As for the whole Chinese American elementary school lunchroom experience, I somehow escaped that trauma. I never asked my parents for “white people food” like Eddie in Fresh Off the Boat. I’ve never tasted Lunchables, I’m an old timer. Tea eggs, stir-fried noodles, rice and dofu, as well as PBJ and baloney sandwiches were all common in my lunchbox. I was proud of the dinner spreads my Mom put out when we had guests. I was proud of my chopstick skills. I brought tea eggs to hockey and baseball practice, I believed they gave me strength.
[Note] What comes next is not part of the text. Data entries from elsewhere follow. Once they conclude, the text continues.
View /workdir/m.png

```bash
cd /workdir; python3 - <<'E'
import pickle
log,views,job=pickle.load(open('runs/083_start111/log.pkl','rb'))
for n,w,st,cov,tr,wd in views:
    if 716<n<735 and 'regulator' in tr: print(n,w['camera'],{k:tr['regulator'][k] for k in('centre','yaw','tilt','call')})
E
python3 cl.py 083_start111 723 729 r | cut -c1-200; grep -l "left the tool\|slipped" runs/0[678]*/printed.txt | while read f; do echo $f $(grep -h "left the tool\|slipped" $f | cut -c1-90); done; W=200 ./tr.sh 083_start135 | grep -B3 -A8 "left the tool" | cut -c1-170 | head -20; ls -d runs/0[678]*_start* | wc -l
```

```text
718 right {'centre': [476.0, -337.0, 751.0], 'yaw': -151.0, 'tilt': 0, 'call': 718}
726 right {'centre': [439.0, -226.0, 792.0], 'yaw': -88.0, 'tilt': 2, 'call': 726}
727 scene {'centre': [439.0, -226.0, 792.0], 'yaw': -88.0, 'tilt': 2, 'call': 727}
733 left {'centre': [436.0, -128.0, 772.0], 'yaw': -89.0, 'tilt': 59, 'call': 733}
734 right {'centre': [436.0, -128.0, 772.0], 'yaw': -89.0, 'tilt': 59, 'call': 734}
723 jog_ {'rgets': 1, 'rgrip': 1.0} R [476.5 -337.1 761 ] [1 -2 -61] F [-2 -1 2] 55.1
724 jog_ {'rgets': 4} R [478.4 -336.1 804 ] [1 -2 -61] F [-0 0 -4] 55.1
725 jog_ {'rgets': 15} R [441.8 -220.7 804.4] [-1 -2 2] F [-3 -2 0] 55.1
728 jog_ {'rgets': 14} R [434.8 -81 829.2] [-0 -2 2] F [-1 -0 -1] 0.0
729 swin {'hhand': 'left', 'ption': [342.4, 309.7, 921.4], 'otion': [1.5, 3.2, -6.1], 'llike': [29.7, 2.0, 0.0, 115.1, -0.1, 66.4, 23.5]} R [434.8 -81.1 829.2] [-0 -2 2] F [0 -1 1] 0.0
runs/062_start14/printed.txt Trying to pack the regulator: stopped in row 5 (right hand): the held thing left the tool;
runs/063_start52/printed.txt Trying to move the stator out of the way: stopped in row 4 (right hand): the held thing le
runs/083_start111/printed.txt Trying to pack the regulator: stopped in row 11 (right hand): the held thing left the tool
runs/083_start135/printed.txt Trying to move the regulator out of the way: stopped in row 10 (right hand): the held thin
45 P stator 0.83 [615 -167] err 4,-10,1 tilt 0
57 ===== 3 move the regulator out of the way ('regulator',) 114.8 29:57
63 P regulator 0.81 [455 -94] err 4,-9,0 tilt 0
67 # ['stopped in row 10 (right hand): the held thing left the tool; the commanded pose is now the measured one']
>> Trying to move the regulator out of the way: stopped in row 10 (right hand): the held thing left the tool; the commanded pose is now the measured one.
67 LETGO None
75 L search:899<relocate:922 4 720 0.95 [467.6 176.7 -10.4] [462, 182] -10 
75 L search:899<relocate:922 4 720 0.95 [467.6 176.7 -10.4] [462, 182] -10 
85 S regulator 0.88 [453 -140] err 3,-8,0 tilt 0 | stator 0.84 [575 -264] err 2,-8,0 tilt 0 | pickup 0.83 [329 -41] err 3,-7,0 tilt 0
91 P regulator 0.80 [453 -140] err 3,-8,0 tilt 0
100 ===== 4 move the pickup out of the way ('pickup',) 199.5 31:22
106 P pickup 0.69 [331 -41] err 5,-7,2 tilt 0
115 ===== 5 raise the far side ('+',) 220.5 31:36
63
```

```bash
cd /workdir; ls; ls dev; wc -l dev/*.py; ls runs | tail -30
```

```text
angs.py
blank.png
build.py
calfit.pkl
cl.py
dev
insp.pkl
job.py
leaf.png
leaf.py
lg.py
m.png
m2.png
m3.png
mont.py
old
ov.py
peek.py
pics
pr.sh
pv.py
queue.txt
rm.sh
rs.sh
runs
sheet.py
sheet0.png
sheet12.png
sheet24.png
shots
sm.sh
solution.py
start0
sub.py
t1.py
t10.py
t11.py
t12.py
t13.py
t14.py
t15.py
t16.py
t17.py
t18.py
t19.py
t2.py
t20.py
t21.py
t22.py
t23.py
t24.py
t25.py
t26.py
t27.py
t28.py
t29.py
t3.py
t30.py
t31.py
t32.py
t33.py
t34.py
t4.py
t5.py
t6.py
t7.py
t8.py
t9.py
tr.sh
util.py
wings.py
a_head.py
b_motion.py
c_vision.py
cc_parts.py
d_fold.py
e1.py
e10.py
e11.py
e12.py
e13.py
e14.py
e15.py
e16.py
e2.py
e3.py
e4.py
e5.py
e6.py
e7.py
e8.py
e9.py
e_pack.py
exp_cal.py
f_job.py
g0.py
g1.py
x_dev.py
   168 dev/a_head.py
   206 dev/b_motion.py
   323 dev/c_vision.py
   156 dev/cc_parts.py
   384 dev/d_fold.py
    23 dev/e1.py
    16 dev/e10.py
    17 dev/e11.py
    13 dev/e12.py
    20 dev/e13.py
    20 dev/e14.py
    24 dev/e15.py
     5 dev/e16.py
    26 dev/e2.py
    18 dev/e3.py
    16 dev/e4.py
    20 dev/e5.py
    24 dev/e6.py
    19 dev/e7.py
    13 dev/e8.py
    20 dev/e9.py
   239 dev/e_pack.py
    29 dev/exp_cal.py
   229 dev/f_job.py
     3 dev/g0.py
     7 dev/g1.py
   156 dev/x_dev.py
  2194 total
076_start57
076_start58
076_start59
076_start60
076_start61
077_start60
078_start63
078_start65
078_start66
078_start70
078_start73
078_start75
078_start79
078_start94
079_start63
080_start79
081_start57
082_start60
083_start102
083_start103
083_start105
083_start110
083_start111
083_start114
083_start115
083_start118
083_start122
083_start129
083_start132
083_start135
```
These days, there’s a lot to be ambivalent about in the hipsterization of Chinese cuisine. The way I see it, though, nobody can take anything away from me; nobody can “ruin it”. My love of Chinese food and culture is unassailable and unperturbed, way too deep to be touched by any white gaze. I enjoy talking about the food I love, but I never apologize for it and I’m nobody’s tour guide. Newcomers to Chinese food lack the authority to opine on it. Those of us who know, share our love of food without a word, with only the sound of clicking chopsticks and slurping.